What I am about to write can only be written today, because it is time sensitive. Tomorrow, I start a new chapter in my story with a job change. It has been percolating for a number of months, affording me the opportunity to mull it over in terms of sharing it with you. After sifting through a bunch of muddy thoughts, it is the nugget of change that remains and my professional history is a testament to it.
I started working when I was twelve years old and I’ve been at it ever since. My waiter’s salary at the neighborhood deli was fifty cents a day. After elementary school, I worked at a local men’s clothing store, followed by a series of high school summer jobs, flipping franks at a Long island beach club to being a waiter in an extremely depressing, old folks home on the beach at Rockaway, Queens.
My best job, while at Queens College, had to be working for Greyhound at the ’64 Worlds Fair, driving rich people around in an oversized golf cart. In my junior year, I inadvertently made a career decision that would eventually catch up with me. I got a job as a page for NBC and actually worked at the real 30 Rock. I worked the Tonight Show when Johnny Carson was in NYC. Pretty much every famous person around during the mid-Sixties came on that show and it was a fabulous experience, believe me!
After graduation, I managed to get a full time job at NBC, making sure that all their stations carried as much network programming as possible. When I was a page, the real attraction for me was the entertainment side of the medium, but I got sucked into the advertising business. I left the network and proceeded to work at four different agencies, with names like Young and Rubicam, and Doyle, Dane, Bernbach. I spent millions of dollars of client’s money on network television programming. I closed out my twenty years in that world by working in sales at three cable networks, like USA Cable, when the industry was just beginning, the birth of today’s media explosion. I closed out my career as a sales executive for a company that distributed programs to television stations, something called syndication. During my advertising days, I also got to experience what its like to live through the ice cold, bloodbath of a personnel purge. I was out of work for around six months and managed to get involved with the Mafia, briefly trafficking in records and eight tracks that “fell off the truck”.
I left the city in 1987 for Santa Fe, NM, committed to never having a conventional job again, which I nearly got away with. The moment I arrived, I began doing marketing for a John Huston film festival and proceeded to wrack up a ridiculous number of jobs, a listing of which would surely put you to sleep.

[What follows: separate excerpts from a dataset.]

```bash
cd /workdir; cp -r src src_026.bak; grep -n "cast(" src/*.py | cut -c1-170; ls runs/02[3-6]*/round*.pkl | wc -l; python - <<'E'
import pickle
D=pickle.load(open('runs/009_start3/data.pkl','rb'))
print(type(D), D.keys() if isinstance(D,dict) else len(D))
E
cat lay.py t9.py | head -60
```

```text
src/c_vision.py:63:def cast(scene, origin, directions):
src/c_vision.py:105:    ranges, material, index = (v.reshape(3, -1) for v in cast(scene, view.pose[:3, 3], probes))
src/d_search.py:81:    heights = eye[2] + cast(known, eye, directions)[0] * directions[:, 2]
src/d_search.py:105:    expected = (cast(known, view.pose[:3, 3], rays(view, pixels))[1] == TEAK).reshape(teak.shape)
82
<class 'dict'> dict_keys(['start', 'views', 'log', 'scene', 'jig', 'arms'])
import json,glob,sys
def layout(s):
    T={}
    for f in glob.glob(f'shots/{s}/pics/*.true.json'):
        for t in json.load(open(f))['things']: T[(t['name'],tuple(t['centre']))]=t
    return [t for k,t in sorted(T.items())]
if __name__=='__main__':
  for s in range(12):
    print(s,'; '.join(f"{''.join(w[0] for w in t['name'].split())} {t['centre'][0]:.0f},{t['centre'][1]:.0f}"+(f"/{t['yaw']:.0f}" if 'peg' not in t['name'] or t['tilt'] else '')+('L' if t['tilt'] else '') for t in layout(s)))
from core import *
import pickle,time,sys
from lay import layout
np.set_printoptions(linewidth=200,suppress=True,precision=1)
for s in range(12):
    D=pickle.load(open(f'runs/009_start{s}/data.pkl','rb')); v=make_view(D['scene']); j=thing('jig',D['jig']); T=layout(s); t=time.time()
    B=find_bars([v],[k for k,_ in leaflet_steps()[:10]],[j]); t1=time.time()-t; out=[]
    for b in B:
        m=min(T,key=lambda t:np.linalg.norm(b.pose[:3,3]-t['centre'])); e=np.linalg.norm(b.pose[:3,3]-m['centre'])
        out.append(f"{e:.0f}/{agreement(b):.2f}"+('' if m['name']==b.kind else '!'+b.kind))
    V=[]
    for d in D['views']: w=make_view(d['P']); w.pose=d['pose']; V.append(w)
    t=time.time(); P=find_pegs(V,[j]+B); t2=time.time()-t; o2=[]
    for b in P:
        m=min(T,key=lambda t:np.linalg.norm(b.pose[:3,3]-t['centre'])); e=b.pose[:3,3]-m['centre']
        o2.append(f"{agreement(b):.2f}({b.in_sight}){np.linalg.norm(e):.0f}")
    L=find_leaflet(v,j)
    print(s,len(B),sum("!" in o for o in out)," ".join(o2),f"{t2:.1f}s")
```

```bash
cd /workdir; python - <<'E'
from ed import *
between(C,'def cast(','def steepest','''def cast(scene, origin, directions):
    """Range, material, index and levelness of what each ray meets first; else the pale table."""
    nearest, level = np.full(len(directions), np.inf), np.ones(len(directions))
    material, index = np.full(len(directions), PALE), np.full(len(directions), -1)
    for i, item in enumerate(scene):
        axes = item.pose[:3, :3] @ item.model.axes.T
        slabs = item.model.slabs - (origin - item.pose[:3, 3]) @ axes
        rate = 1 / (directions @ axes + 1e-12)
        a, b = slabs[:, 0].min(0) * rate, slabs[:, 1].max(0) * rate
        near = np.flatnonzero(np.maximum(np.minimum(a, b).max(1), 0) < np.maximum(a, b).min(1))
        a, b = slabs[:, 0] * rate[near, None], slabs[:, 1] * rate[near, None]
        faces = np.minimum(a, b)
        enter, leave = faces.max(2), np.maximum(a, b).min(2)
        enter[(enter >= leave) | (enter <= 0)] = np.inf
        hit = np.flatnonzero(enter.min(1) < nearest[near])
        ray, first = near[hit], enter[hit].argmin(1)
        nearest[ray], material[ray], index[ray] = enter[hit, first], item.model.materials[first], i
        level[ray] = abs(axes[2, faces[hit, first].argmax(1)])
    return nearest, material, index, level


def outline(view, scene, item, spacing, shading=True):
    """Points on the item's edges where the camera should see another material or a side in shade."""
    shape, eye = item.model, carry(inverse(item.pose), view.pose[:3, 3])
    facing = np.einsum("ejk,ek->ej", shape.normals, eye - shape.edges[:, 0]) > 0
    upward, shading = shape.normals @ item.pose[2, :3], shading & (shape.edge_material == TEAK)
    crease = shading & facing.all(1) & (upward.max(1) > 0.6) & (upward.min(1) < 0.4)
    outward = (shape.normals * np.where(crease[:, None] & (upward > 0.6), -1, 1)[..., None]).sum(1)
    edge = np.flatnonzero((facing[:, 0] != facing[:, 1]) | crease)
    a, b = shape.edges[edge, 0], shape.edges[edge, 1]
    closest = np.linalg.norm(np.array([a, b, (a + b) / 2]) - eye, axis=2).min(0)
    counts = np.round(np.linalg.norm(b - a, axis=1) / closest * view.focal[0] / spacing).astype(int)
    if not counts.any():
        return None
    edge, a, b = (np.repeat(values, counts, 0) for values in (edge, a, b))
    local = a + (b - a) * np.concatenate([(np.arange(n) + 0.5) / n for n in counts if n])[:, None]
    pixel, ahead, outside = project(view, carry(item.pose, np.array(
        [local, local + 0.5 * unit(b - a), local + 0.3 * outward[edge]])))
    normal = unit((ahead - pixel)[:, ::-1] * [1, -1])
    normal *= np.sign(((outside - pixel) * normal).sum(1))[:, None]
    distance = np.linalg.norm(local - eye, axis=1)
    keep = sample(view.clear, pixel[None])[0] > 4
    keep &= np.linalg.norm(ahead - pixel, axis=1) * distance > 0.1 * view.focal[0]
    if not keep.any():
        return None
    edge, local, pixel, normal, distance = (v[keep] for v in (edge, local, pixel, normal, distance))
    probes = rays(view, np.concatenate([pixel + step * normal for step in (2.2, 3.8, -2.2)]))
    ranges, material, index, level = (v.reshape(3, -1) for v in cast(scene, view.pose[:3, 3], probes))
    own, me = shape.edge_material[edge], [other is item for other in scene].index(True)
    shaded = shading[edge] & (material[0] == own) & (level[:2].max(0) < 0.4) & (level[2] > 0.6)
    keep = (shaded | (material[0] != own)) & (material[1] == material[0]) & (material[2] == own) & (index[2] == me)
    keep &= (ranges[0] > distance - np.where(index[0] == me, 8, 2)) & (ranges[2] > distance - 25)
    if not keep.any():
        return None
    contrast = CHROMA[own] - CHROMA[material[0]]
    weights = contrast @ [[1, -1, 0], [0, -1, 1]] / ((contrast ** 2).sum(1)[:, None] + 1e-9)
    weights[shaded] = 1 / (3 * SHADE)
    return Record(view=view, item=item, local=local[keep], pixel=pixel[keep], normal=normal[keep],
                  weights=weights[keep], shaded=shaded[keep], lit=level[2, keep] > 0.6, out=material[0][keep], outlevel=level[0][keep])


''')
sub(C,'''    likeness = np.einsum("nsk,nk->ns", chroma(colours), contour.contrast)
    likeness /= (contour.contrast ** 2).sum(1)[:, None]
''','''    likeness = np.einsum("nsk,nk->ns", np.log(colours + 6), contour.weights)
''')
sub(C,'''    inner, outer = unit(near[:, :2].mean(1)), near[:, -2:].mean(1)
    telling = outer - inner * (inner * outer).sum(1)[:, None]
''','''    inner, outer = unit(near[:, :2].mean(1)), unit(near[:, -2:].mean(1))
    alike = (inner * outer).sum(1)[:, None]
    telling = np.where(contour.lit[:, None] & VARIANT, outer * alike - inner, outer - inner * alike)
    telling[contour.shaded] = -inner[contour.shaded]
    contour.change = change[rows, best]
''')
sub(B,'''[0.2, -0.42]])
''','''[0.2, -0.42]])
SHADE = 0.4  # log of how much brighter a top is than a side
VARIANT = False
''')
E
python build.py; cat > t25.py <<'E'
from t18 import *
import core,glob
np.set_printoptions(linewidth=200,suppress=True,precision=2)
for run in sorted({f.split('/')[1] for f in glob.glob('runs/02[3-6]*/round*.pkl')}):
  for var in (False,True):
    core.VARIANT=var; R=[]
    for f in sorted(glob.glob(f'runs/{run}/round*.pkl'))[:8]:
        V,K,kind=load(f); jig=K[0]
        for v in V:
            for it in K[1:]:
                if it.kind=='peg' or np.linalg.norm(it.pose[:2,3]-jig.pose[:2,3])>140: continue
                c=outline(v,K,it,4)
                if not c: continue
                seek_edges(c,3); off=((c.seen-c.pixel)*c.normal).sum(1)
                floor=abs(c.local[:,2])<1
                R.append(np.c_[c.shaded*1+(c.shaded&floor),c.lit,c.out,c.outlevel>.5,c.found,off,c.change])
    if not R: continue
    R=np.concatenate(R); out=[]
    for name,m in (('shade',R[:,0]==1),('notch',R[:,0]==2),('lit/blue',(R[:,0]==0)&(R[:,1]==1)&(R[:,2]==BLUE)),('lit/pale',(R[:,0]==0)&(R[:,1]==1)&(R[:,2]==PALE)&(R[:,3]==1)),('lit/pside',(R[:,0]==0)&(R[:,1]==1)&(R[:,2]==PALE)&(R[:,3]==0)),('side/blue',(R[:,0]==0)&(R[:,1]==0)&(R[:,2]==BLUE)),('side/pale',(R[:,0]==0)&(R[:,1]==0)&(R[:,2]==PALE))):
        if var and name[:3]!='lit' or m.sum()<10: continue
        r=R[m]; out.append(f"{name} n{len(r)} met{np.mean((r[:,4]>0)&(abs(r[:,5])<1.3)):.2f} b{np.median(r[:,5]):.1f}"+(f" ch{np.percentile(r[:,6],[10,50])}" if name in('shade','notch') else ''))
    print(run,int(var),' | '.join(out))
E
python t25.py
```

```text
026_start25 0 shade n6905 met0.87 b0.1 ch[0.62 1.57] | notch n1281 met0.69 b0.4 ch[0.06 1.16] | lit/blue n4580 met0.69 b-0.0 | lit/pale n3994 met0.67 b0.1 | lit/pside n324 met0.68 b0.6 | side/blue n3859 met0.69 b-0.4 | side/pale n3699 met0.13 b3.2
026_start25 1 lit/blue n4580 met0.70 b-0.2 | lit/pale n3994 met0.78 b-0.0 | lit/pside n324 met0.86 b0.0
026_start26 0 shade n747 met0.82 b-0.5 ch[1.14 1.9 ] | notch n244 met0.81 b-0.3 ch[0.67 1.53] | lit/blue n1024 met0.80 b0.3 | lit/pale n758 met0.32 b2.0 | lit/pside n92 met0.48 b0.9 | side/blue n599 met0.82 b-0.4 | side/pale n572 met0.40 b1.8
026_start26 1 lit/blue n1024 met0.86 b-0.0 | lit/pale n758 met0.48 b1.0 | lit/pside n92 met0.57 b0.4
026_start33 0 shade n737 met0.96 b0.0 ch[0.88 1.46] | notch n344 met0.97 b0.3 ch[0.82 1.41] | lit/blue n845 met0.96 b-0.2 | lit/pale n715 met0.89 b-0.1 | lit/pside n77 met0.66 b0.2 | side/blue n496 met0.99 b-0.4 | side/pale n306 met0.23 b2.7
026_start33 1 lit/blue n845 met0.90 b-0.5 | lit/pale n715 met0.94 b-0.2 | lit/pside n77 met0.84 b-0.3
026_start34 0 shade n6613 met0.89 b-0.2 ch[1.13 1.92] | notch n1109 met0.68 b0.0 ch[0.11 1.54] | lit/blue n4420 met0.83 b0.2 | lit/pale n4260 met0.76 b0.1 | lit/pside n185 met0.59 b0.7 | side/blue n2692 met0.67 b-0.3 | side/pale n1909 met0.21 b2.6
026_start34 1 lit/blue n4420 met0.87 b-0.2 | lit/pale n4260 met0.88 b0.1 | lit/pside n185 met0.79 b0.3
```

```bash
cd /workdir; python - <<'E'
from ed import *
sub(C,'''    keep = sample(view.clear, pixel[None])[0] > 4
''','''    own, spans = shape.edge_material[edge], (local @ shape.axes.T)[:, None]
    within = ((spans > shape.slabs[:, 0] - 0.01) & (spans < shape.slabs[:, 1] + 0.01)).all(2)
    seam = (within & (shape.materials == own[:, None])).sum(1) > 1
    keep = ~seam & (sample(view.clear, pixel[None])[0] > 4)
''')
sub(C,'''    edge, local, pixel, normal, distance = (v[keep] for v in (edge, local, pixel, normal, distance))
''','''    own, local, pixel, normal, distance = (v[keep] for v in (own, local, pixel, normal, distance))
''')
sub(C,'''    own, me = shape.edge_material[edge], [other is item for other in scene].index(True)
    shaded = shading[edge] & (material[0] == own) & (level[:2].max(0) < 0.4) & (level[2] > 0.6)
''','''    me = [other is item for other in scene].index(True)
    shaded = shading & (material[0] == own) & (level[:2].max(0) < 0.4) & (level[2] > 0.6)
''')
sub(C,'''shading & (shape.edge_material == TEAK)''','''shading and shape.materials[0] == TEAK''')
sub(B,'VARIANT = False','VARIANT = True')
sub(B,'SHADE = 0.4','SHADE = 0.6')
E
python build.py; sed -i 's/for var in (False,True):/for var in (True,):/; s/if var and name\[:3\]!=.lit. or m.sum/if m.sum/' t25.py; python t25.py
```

During my fifteen years in the Southwest, I undertook at least a dozen bona fide ventures, which I know because I just shoveled out my cob-webbed resume and counted. After the film festival, I got into the book and audio book publishing business. In the Summer of 1989, I promoted a big concert series, called Music in the Pines. Staying in the music business, I spent a few years working with a small English record label, securing US distribution. My only straight job was a three year stint, helping to launch a radio station, KBAC, that became a mainstay for the community. I was introduced to Belize and ended up as a nature tourism consultant all over Centra America for several years, absolutely one of the more interesting gigs. Alright, that’s enough, because you get the idea. I have to leave things out like handling distribution and marketing for the Breast Bottle nurser, a silicon replication of the breast feeding experience.
I was able to fly to Kauai on the wings of the Gospel music business. Before leaving the Land of Enchantment, i began selling long form, Gospel music videos on BET, Black Entertainment Television. I met some wonderful people in that industry, artists and executives. Based on a terribly obvious pattern, it won’t shock you to know that it lasted just long enough for me to slowly acclimate to this island and it stopped. My partner in the nature tourism business ended up buying a Costa Rican airline. I started their conservation blog, successfully championing a worthwhile cause or two, all they way from here. I am not sure how agriculture and sustainability got into my head, but I proceeded to work with that community, helping to establish some farmer’s markets, even spending a year overseeing the County’s Sunshine Markets. I spent a number of years working on a project to establish a major alternative energy source and attempting to create a cattle feed that would keep them from being shipped off island, only to return as an overpriced hamburger.
The past few years, I have been in the micro-brewery/restaurant business. I am not sure there is a tougher business. Oh yeah, I owned a bar in Easton, PA in the early 80’s called Flickers. It was painted purple and closed in three months. It will take whatever you want to give and you won’t get it back. The best part here was helping to create an important institution in the community, a source of quiet pride for me.
It has been around sixty years since I served hot dogs and french fries to my classmates at PS 173. I know I began this with the idea of change and while the above recounting is abbreviated to avoid serious boredom, even a complete listing couldn’t touch upon the accumulated experience I hold close to my heart.
Tomorrow morning, I wake up, privileged to keep learning and experiencing life. My close personal friend, the Buddha, understood that life and the constancy of change are one.
Here’s to change. If you have gotten this far, where I am going is not the story, it is where I have been. However, the clothes above were purchased in a burst of energy, taking me from Ross to Walmart to K-Mart and back to you and to work tomorrow.